More than 300 people died when a twin truck bomb exploded followed by a massive fireball. The trucks had managed to enter the area with their payload of bombs hidden under sacks of sugar, rice and other foods undetected.
The bombers appear to have had connections with local businessmen and even security guards who waved them through. Most worrying, said one regional analyst, “their sophisticated explosives may have been obtained from the very U.S.-backed peacekeepers who are supposed to be fighting the terrorists.
“As more details emerge,” adds Bard professor Helen C. Epstein, “it is becoming brutally clear that Washington’s militarized approach to the Somali crisis is backfiring. Ghastly as al-Shabaab is, negotiating with the group may be the only road to peace.”
“This war has been a march of folly from day one,” continues Prof. Epstein. “After years of instability, Somalia was taken over in June 2006 by the Islamic Courts Union (ICU), a modest Islamist coalition. For the first time in a generation, the streets were safe, the ports were open, garbage was collected, and the courts were dealing with the enormous backlog of contract disputes and other matters.”

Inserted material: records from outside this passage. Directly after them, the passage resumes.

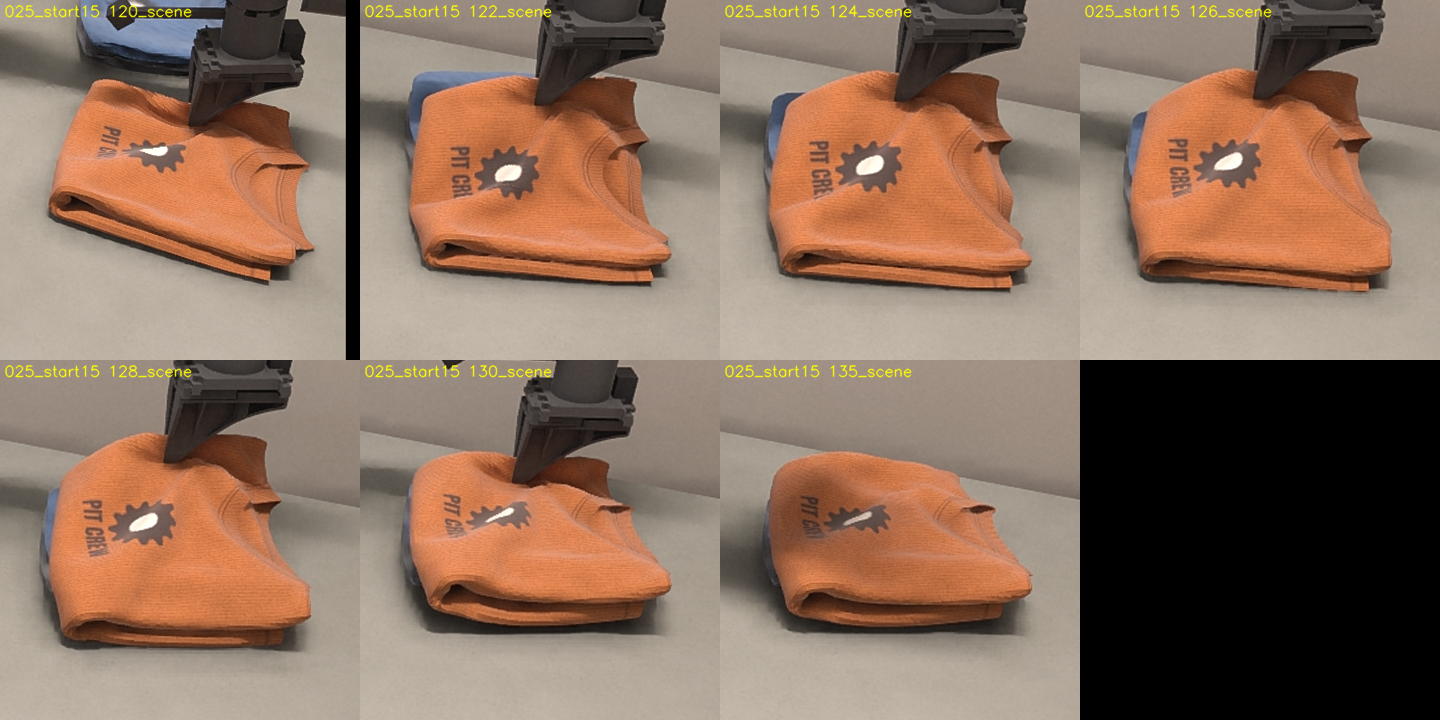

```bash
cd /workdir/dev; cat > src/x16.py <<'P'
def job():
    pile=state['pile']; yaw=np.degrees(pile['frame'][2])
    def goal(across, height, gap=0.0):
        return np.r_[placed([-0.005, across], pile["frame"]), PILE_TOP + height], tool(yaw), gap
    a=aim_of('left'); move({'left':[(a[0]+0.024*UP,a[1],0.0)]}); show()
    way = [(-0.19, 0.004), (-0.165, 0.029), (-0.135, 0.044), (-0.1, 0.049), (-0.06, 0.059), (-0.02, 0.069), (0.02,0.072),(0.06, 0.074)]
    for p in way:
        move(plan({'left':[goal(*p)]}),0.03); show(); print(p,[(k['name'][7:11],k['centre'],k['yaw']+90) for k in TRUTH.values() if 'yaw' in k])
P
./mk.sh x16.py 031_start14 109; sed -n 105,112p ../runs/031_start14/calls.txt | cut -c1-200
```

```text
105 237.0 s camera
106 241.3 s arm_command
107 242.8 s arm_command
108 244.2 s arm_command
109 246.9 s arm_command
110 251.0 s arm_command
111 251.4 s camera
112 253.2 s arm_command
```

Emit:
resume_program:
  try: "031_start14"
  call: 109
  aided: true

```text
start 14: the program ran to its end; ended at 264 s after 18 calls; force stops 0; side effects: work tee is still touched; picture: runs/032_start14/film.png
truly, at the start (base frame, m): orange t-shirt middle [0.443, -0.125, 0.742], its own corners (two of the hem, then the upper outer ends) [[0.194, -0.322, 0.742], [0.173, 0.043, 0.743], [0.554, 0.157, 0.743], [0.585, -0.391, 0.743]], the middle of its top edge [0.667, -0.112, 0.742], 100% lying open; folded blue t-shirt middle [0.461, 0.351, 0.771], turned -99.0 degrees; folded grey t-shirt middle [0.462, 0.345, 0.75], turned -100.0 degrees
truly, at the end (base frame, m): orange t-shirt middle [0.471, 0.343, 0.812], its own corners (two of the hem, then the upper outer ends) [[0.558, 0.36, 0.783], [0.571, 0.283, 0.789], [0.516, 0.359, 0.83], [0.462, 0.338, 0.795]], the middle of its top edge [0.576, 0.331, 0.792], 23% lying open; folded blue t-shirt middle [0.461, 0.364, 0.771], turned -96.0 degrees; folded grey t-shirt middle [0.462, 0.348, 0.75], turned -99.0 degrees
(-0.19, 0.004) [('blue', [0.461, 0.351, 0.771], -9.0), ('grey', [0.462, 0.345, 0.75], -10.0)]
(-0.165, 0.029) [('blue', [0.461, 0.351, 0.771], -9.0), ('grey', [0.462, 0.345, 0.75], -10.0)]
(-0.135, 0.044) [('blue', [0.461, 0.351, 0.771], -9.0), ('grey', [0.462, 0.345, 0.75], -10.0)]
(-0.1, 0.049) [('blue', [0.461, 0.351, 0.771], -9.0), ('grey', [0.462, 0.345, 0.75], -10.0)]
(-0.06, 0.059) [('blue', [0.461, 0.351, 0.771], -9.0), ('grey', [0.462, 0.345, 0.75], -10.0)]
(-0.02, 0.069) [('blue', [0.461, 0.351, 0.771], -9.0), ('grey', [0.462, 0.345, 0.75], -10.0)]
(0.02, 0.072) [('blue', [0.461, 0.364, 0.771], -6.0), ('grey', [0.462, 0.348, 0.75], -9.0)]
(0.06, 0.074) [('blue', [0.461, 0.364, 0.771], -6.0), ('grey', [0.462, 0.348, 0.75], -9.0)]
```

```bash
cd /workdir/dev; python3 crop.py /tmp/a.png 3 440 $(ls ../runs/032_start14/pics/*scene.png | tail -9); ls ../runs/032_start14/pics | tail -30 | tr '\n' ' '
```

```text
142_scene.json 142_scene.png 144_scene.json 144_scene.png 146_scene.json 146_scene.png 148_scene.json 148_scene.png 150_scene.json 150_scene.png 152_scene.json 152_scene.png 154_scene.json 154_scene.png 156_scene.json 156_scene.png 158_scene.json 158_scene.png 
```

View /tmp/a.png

This group was to earn the displeasure of Pres. George Bush who tried to chase them from power with help from Ethiopia. Mogadishu was flattened as a result and three-quarters of its population were forced to flee. This brutal assault radicalized the ICU’s youth wing, al-Shabaab, which had committed virtually no atrocities while the ICU held power.
Washington’s reaction to the recent bombing was swift. “Such cowardly attacks reinvigorate the commitment of the United States to assist our Somali and African Union partners to combat the scourge of terrorism… ” the U.S. Mission to Somalia said in a press release.
“If this means more fire power, it will mean only more misery for the Somali people and their regional neighbors,” Epstein concluded. “Over a decade of intense firepower and at times brilliant military tactics has not made Somalia or its neighbors safer. In fact, lawlessness has only increased.”
Meanwhile, friends and family are mourning the death of Mohamud Hassan Elmi, 35. a senior civil servant in charge of humanitarian aid in Somalia and a dual US-Somali citizen. Also deceased in the bomb blast was Daphne Caruana Galizia, an investigative journalist who worked on the Panama Papers story.